В предыдущей передаче рассказывалось о том, что в центре всей философии «Упанишад» лежит понятие высшего личностного начала — атмана, вечного, ничем не обусловленного «Я». Атман непознаваем. Он всегда — познающий. Он не может быть объектом научного — все равно, эмпирического или теоретического, — знания.

И здесь мы подходим к очень интересному моменту. Ну хорошо, «Я», атман, не может служить объектом знания. Но ведь мы можем познавать и явления нашего внутреннего мира, нашей психики. Мы можем пытаться разобраться в калейдоскопе наших переживаний, мы можем выяснить природу наших стремлений. Наконец, мы можем анализировать и собственное наше мышление. «Упанишады» с этим согласны.

Но в них утверждается, что ни чувства, ни переживания, ни мышление — словом, ничто в нашей психике — не есть «Я», не есть атман, а есть всего лишь эмпирическое «Я», могущее быть объектом психологии или научного знания. Но можно ли тогда в принципе сказать хоть что-нибудь об атмане в его отношении к психике человека? На это в «Упанишадах» дается интереснейший ответ.

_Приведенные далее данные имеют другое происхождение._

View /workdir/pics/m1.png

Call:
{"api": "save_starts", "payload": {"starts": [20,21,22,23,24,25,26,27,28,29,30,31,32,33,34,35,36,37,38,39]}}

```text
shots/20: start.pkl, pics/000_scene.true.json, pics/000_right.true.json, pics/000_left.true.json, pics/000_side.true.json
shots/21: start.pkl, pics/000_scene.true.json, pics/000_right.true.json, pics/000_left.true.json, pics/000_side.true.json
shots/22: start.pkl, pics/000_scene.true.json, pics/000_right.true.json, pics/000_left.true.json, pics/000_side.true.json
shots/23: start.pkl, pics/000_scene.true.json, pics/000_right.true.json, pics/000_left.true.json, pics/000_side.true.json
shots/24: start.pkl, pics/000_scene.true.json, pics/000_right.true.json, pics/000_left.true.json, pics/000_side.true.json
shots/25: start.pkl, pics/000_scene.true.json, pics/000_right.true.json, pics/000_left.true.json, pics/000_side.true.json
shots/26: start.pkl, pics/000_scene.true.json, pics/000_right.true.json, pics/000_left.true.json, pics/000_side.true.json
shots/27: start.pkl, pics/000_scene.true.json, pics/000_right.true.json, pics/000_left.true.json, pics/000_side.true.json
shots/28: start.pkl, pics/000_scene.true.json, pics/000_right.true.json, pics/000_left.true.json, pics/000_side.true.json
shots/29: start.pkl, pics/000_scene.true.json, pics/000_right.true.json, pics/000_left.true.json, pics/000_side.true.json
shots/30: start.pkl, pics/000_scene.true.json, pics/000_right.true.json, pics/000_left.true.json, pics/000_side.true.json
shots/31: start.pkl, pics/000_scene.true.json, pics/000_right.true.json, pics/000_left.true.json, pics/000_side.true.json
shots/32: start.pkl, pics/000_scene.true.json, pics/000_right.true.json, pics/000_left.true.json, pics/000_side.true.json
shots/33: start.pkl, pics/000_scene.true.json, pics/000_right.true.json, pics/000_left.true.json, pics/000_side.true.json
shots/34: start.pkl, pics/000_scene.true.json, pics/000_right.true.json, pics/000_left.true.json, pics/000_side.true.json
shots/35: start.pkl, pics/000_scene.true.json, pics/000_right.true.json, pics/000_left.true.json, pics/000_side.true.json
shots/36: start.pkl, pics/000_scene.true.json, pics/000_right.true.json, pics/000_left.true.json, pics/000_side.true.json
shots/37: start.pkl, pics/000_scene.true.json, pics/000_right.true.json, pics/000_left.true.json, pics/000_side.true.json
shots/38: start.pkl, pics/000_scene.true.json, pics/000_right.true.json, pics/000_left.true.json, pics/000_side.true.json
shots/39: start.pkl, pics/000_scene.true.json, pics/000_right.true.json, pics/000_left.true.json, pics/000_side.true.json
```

Вот, скажем, состояние бодрствования. Человек со всей его психикой втянут в иллюзорное многообразие мира. Атман как бы ввернут в окружающие объекты, и его знание как бы подавляется реакциями психики на эти объекты. В состоянии сновидения психика человека, его эмпирическое «Я» переживает то, что с ним происходит во сне, и выступает как бы действующим лицом в снах и сновидениях. Но все мы хорошо знаем, что зачастую и во сне мы знаем, что спим; иногда даже почти смотрим то, что с нами во сне происходит.

Так вот, авторы «Упанишад» считали, что тот, кто действует и переживает во сне, — это эмпирическое, так сказать, психическое «Я», а тот, кто знает, что это всего лишь сон, — это вечное «Я», это атман человека. В состоянии сна без сновидений эмпирическое «Я», психика человека, не реагирует ни на физические объекты и факты, как в бодрствовании, ни на картины собственной психической жизни, как в сновидениях. В этом состоянии психика спит, а атман бодрствует, беспрепятственно осознавая самого себя как сознание, сознающее сознание. И наконец, есть еще четвертое, особое состояние глубочайшего, так сказать, йогического сна, доступного лишь богам и опытнейшим йогам-отшельникам, когда атман вкушает блаженство освобожденного от всякой активности запредельного знания, а эмпирическое психическое «Я» в это время как бы вообще не существует.

В этой концепции четырех состояний атман выступает как сознательный и духовный антипод материальной психики человека, как бесконечная душа в конечном индивиде, отдельном человеке.

Так же как атман есть высший духовный принцип личности, так брахман выступает в качестве души или сознания космоса, противостоя в нем всем другим духовным, психическим и материальным силам. Весь космос — это как бы тело брахмана. Высшее познание человеком своего атмана, своей души представляется в «Упанишадах» как очень тяжелая ступенчатая работа. Сначала человек осознает, что ни его тело, ни его психика, ни его разум не есть его «Я», его «мое», его атман. Потом он интуитивно, мистически, то есть неописуемо, несказанно, логически невыводимо, постигает свое «Я», свой атман как свое, «мое», — а все остальное — как внешнее, чужое. И наконец, в силу дара запредельного мистического опыта человек обнаруживает, что его атман имеет ту же природу, что и душа космоса, брахман. Отсюда великая и по сию пору повторяемая формула любой индийской философии, восходящей к «Упанишадам»: ты есть то, то есть твой атман есть брахман.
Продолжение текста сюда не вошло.